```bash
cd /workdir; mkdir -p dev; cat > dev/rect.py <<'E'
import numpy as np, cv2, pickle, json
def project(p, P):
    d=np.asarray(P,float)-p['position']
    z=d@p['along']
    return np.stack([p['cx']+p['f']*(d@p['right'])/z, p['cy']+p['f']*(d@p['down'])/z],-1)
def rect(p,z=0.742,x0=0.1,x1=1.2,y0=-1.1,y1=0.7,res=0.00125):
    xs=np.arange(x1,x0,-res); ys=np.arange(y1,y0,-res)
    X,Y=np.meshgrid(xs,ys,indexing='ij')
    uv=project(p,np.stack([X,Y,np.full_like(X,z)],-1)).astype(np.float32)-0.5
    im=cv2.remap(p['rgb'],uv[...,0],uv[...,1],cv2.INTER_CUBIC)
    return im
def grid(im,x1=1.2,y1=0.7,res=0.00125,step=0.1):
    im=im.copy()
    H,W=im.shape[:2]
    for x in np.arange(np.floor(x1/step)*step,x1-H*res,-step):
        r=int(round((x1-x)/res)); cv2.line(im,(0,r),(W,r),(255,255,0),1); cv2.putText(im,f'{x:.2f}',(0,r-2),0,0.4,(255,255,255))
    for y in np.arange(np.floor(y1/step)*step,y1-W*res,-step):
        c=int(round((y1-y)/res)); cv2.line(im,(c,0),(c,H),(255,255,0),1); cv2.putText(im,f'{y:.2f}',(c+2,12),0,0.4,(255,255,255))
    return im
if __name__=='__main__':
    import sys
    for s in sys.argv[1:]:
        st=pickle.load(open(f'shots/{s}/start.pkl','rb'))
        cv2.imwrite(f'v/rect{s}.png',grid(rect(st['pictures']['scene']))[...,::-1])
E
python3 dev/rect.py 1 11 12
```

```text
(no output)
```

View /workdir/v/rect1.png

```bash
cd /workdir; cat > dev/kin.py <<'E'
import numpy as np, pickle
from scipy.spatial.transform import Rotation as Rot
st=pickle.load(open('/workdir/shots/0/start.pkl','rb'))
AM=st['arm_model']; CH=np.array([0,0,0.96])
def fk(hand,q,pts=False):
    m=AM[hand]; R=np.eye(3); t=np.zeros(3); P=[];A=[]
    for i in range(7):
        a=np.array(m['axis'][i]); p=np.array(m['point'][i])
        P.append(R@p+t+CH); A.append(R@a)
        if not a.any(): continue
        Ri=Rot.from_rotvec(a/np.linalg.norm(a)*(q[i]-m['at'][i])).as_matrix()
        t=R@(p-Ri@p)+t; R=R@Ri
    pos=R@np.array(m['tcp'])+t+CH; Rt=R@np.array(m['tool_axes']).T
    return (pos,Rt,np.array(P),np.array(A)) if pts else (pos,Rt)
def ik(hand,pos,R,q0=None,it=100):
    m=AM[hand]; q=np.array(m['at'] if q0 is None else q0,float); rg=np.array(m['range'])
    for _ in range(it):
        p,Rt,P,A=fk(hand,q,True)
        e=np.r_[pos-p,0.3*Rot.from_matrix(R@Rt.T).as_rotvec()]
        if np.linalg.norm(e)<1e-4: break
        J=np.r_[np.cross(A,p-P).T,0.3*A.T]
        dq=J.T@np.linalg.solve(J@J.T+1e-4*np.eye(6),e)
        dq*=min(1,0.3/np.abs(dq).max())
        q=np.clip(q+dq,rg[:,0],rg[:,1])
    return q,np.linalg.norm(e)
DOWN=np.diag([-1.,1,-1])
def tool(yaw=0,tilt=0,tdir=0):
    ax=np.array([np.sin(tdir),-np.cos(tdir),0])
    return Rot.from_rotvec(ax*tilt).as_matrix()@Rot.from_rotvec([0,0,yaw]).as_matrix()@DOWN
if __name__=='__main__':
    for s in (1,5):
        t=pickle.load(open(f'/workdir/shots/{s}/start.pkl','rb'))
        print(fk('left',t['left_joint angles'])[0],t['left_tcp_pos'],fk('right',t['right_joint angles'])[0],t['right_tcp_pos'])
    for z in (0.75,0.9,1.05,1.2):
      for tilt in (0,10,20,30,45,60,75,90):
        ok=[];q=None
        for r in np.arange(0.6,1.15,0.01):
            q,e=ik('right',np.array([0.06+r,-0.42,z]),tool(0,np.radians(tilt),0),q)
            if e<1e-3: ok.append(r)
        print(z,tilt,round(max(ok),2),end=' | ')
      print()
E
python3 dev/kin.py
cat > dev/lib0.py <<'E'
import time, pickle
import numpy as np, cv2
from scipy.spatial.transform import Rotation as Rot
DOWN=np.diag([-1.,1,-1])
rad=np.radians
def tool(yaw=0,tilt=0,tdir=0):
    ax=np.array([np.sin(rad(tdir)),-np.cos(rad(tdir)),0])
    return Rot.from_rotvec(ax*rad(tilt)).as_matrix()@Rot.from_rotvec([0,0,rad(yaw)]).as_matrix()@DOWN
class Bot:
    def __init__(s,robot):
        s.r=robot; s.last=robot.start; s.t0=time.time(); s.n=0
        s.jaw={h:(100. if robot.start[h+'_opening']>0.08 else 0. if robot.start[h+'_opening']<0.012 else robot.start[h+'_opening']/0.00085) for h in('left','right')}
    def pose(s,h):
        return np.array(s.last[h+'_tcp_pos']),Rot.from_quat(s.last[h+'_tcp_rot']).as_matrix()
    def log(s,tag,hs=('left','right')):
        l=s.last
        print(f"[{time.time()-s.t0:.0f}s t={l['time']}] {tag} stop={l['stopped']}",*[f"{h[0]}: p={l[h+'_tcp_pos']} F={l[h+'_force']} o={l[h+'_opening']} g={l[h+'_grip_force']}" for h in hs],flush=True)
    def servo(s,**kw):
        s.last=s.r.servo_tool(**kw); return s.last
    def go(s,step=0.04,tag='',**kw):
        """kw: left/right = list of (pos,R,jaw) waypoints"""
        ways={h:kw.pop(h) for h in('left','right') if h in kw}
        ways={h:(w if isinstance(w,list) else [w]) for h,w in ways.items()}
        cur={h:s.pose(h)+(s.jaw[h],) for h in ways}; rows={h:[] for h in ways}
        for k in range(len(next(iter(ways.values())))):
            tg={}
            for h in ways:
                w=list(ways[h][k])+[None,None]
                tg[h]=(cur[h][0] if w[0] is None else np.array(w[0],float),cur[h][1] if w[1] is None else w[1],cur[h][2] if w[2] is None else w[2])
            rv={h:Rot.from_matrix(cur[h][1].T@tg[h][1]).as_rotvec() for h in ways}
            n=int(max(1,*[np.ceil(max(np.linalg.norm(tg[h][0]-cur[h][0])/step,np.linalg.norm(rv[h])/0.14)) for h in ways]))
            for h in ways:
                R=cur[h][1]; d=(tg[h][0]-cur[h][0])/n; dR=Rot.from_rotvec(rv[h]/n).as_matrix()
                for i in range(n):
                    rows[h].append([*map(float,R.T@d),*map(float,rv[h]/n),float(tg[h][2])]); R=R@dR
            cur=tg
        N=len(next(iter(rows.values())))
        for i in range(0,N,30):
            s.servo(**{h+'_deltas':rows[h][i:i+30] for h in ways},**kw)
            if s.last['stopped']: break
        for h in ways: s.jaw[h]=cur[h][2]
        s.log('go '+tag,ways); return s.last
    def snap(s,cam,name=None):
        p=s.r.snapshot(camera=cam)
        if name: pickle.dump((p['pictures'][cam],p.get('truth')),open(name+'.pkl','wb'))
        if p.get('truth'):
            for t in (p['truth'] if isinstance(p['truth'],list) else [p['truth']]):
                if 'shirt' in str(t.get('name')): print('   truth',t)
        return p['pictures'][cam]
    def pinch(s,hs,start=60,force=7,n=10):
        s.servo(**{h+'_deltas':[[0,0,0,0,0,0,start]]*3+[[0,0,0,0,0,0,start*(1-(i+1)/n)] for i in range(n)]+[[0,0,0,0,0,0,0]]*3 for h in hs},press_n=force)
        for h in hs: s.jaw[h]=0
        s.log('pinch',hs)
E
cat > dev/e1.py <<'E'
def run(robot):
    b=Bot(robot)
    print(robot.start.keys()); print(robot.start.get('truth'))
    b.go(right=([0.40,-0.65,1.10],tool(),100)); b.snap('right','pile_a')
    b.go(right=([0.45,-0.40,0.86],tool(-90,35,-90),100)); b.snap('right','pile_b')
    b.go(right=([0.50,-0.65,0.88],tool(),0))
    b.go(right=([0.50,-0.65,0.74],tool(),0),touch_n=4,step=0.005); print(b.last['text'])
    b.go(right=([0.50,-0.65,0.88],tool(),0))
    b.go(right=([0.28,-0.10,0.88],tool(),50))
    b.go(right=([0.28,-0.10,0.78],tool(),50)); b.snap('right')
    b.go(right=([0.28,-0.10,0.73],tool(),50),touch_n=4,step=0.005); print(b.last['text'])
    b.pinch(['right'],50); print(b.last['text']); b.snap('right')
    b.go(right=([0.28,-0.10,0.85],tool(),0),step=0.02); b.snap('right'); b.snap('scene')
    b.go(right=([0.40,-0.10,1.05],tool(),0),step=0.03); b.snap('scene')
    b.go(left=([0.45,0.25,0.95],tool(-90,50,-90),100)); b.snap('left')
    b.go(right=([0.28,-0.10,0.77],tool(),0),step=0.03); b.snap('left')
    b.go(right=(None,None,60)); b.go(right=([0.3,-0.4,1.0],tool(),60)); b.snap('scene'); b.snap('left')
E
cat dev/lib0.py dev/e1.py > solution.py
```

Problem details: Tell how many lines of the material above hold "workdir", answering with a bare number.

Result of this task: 5